The start of Donald Trump's second term in January proved a deeply turbulent period for established media organisations, but it simultaneously created a significant opportunity for a new wave of independent journalists. Freed from corporate structures and institutional baggage, these reporters are building trusted, reader-funded platforms focused on stories they believe the mainstream is neglecting.
The New Guard: Scoops and Subscribers
When the president returned to office, major newsrooms braced for a barrage of executive orders and the threat of litigation. Against this backdrop, audience trust in media hit historic lows. This environment, however, proved fertile ground for independents like Marisa Kabas. Her newsletter, The Handbasket, broke the news on 27 January that the US Office of Management and Budget was freezing federal grants.
That exclusive led to further scoops, including reports on the US Tennis Association banning transgender athletes from women's competitions and the hiring of conspiracy theorist Gregg Phillips to lead FEMA's office of response and recovery. Kabas's publication is now 100% reader-funded, boasting over 31,000 subscribers, including more than 4,000 paying supporters.
"Being independent is a form of resistance in that it's going up against the old ways of practicing journalism," Kabas stated. "I feel like I have more latitude to come at systems of power, because I'm not answering to anyone."
A Hostile Climate for Legacy Media
The Handbasket is one of many small outlets gaining traction while traditional media faces unprecedented pressure. Over the past year, the Trump administration has taken aggressive actions, including barring the Associated Press from the White House press pool, defunding the Corporation for Public Broadcasting, and launching Federal Communications Commission investigations into NBC. The BBC faced a $10bn lawsuit, while ABC and CBS settled multimillion-dollar defamation suits.
Concurrently, internal shifts at legacy outlets have raised concerns. CNN dismantled its race and equity team in the summer, and NBC News did the same with teams dedicated to covering marginalised communities. In a controversial October move, CBS News hired conservative commentator Bari Weiss as editor-in-chief; she later pulled a 60 Minutes segment on a Venezuelan prison holding Trump administration deportees.
A 2024 Free Press survey found Americans increasingly desire independent news for the "health of our democracy." This sentiment is reflected in the numbers: a recent Muck Rack report indicates more than one-third of all journalists now identify as independent creators.
Filling the Gaps in Coverage
This independent surge is particularly evident in coverage of topics mainstream media often shies away from. Evan Urquhart founded Assigned Media in 2022 as a blog fact-checking anti-trans propaganda. It has since grown into a full news platform with nearly 59,000 Bluesky followers. "The trans community really doesn't trust legacy media," Urquhart explained, highlighting a core motivation for his work.
In June 2025, journalists Garnet Henderson and Susan Rinkunas launched the worker-owned Autonomy News, focusing on reproductive rights and gender-affirming care. They quickly published a major scoop about Planned Parenthood considering letting affiliates abandon abortion care to preserve Medicaid funding.
Other notable independents include Bolts, covering local prison organising, and 404 Media, founded by former Vice Motherboard staff. 404 Media's reporting on ICE's use of automatic license plate readers directly led the camera company to disable certain searches in four US states.
Navigating Risk and Building Resilience
Operating in a climate with a litigious president carries significant legal risks. Autonomy News secured pro bono legal review via Lawyers for Reporters and used a grant to obtain media liability insurance. "I'm certainly sleeping better now that we have it," Henderson noted.

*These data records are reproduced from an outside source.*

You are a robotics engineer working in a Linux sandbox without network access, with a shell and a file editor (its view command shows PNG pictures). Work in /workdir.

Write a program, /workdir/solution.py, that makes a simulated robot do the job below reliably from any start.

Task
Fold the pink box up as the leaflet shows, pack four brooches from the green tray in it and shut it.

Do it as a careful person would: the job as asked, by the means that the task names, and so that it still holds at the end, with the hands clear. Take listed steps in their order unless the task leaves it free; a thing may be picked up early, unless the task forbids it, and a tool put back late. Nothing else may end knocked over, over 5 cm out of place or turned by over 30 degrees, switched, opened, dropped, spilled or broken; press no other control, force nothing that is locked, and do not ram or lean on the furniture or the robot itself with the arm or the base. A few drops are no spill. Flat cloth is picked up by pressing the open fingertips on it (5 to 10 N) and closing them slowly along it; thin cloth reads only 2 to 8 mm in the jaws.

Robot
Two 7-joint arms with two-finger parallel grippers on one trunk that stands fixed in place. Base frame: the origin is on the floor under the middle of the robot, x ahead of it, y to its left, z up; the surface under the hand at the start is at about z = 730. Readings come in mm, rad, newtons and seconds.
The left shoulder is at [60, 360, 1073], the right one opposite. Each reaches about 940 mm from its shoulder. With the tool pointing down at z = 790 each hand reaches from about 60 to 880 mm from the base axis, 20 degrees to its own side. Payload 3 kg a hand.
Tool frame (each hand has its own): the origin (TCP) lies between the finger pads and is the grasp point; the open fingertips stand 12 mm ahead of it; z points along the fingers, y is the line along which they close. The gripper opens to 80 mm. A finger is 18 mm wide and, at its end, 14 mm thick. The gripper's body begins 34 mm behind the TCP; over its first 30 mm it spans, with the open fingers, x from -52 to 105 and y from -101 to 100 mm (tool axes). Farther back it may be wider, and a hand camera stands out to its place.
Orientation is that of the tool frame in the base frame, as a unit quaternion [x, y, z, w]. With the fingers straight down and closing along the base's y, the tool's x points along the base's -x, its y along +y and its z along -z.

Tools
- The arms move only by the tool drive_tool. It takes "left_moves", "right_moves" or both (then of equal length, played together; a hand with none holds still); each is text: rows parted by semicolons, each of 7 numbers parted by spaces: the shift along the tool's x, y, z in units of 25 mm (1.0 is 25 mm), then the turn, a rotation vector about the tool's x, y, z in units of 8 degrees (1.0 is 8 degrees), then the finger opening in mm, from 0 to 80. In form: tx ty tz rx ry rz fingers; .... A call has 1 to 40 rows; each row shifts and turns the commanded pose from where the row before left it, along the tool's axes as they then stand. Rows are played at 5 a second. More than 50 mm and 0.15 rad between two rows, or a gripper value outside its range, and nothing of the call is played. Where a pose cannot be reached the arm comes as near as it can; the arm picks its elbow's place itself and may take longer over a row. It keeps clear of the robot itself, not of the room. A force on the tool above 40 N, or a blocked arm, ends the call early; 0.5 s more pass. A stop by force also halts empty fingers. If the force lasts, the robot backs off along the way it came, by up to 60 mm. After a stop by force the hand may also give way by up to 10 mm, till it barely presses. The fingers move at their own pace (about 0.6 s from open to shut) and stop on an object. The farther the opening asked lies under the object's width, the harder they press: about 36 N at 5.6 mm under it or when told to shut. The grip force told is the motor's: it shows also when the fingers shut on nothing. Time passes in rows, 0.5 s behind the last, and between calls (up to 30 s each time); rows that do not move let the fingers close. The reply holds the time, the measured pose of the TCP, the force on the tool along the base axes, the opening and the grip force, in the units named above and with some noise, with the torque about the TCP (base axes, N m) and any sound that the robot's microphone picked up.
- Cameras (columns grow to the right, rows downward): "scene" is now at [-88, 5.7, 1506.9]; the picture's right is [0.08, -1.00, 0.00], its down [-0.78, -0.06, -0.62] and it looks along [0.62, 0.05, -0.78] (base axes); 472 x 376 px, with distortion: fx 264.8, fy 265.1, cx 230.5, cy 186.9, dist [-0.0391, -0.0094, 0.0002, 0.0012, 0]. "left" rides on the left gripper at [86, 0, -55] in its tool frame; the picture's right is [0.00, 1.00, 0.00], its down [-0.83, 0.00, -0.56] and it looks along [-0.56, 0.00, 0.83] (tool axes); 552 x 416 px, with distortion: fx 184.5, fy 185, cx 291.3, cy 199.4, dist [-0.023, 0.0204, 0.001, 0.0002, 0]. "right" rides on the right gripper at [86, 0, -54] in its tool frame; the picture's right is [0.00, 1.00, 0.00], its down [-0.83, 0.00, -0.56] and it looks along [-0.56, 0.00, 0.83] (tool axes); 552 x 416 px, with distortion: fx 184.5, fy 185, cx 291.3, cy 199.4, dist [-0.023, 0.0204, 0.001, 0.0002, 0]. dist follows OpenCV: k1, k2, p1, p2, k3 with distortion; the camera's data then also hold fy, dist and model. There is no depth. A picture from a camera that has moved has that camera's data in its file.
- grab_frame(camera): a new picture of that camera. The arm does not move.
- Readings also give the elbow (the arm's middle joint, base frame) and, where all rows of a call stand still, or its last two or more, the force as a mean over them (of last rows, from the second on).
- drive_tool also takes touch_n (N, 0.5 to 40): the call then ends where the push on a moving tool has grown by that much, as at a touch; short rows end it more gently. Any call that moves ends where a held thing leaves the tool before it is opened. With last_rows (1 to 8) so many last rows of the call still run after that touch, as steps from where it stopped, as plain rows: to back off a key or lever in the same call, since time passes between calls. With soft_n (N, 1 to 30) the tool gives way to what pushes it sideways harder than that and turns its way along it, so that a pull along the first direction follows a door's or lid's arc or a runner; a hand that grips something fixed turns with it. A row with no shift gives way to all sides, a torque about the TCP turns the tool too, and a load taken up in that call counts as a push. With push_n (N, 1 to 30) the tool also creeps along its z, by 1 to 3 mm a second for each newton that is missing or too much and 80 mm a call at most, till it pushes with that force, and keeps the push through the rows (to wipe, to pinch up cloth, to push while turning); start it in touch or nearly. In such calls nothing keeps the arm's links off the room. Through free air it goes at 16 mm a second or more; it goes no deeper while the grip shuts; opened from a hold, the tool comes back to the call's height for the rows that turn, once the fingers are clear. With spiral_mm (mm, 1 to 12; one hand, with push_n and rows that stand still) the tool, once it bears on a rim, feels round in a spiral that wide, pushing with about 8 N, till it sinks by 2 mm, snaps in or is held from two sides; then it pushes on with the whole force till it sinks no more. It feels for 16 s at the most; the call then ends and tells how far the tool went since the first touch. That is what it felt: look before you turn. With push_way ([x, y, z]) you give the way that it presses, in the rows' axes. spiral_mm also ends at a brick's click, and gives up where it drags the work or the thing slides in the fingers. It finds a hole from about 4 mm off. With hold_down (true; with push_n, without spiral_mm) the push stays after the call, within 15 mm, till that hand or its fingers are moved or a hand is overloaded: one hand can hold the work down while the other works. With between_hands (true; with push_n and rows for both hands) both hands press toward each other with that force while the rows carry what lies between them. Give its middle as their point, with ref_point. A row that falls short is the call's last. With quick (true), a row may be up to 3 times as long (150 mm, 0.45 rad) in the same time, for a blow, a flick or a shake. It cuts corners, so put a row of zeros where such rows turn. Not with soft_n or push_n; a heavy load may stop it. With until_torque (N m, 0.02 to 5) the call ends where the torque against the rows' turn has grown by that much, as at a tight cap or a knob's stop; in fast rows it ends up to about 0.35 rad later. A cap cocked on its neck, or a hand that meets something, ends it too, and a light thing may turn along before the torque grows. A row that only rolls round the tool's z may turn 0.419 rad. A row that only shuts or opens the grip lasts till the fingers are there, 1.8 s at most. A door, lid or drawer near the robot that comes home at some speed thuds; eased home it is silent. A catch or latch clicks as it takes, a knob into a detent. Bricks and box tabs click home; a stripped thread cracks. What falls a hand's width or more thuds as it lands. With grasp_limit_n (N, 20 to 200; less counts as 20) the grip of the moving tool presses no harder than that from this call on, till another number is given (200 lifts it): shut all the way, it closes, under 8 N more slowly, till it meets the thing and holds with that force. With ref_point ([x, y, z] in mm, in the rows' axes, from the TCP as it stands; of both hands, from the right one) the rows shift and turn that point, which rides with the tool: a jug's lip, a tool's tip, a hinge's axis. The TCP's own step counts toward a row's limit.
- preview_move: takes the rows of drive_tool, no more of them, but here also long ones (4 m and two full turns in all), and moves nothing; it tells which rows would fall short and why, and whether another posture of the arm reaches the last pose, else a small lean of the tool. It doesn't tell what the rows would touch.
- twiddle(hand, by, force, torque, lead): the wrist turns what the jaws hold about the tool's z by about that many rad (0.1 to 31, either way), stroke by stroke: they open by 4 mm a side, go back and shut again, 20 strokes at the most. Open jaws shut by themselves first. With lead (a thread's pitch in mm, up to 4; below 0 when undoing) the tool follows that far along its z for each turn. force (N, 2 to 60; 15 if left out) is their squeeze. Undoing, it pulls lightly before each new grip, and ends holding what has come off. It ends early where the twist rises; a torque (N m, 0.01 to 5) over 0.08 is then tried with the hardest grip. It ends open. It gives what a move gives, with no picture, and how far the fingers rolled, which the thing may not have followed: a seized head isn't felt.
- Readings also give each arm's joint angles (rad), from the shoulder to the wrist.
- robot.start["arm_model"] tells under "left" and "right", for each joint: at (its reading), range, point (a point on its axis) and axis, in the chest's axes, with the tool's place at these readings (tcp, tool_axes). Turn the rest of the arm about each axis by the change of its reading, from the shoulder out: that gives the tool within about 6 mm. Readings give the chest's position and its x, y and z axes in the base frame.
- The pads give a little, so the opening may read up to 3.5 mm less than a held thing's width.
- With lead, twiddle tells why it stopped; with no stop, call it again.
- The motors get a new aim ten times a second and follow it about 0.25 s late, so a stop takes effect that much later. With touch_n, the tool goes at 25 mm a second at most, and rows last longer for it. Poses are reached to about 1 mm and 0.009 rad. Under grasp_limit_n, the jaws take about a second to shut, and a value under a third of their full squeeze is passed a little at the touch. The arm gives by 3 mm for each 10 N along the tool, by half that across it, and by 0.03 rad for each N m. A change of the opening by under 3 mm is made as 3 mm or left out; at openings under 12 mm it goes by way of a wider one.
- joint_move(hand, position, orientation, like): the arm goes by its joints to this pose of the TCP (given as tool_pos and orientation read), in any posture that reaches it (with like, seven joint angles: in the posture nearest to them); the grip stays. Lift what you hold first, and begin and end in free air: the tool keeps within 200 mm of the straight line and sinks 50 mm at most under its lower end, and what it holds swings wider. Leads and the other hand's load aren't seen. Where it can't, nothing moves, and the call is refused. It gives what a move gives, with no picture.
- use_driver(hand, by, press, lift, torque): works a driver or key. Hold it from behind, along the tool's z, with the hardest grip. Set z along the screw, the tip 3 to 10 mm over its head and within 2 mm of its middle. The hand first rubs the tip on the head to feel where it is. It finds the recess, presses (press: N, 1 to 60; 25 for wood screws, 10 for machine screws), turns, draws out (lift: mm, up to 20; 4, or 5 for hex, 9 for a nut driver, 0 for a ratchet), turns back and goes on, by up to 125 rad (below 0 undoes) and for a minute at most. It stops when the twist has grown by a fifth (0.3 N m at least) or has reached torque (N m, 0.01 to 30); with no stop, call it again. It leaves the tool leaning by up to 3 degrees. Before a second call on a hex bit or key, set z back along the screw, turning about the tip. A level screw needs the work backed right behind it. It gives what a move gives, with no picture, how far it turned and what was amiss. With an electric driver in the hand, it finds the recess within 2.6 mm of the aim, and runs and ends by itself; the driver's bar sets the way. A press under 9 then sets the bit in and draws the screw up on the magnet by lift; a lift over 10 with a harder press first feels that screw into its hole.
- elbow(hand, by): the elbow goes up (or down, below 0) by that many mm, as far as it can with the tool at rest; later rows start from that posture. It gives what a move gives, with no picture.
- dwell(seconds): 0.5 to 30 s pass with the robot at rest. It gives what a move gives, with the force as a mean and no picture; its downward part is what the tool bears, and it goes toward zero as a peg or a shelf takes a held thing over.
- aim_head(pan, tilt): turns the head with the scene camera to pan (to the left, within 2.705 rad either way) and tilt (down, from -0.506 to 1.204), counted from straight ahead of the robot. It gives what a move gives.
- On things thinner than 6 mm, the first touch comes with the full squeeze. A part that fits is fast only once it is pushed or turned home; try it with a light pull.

Urquhart has moved Assigned Media's servers outside the US for greater protection. "I'm concerned about legal and government suppression, more broadly," he said. "I take it very seriously."
Jeremy Caplan, director of teaching and learning at CUNY's Newmark School of Journalism, believes collaboration will be key for these new ventures to thrive. "For that independence to remain strong and vibrant, we need some institutions that essentially help support those individuals," he argued, pointing to needs like legal training, health insurance, and physical safety protocols.
The trend has deep roots in the early blog era of the 2000s, but modern tools like Substack, Beehiiv, and Ghost have dramatically lowered barriers to entry. Where early digital media relied on vast ad revenue, today's independents are pioneering sustainable, reader-supported models. As traditional media contracts—with over 17,000 job losses in 2025 alone—these agile, trusted voices are poised to define an increasing share of the public conversation.